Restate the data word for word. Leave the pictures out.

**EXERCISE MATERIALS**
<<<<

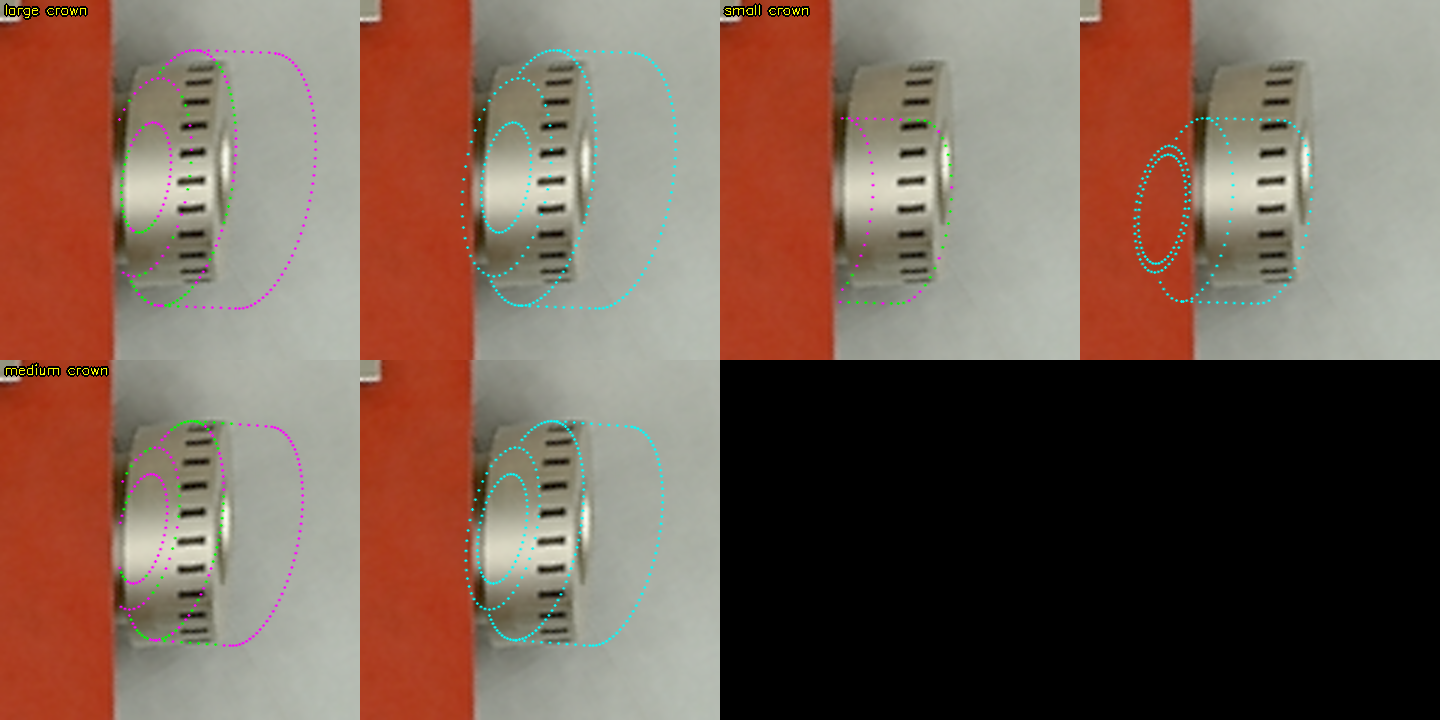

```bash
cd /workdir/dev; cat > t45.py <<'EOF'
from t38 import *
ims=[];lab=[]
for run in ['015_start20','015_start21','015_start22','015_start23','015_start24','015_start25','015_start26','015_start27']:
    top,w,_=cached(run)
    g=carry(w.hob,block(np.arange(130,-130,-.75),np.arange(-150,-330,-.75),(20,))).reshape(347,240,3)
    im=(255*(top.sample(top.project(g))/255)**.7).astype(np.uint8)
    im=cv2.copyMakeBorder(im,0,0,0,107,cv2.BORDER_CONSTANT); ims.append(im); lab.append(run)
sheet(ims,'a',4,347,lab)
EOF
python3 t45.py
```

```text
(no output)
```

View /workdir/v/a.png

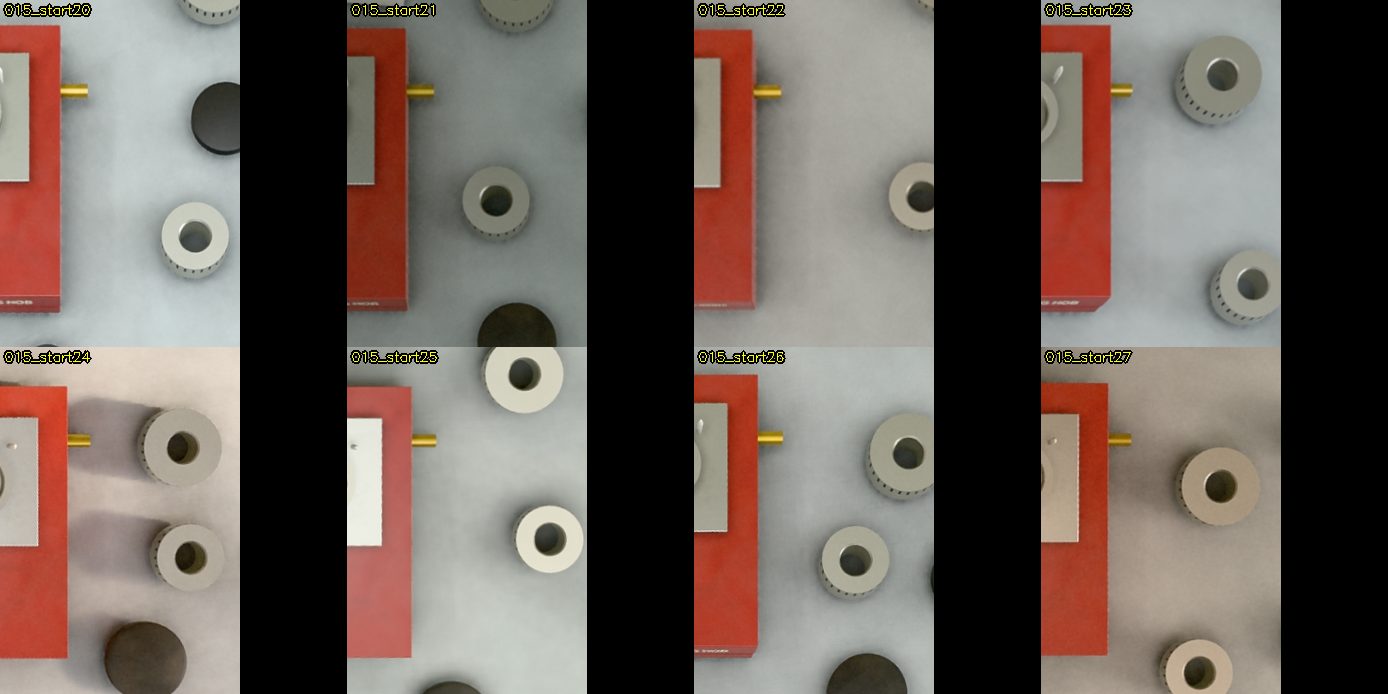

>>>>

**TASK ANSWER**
```bash
cd /workdir/dev; cat > t45.py <<'EOF'
from t38 import *
ims=[];lab=[]
for run in ['015_start20','015_start21','015_start22','015_start23','015_start24','015_start25','015_start26','015_start27']:
    top,w,_=cached(run)
    g=carry(w.hob,block(np.arange(130,-130,-.75),np.arange(-150,-330,-.75),(20,))).reshape(347,240,3)
    im=(255*(top.sample(top.project(g))/255)**.7).astype(np.uint8)
    im=cv2.copyMakeBorder(im,0,0,0,107,cv2.BORDER_CONSTANT); ims.append(im); lab.append(run)
sheet(ims,'a',4,347,lab)
EOF
python3 t45.py
```

```text
(no output)
```

View /workdir/v/a.png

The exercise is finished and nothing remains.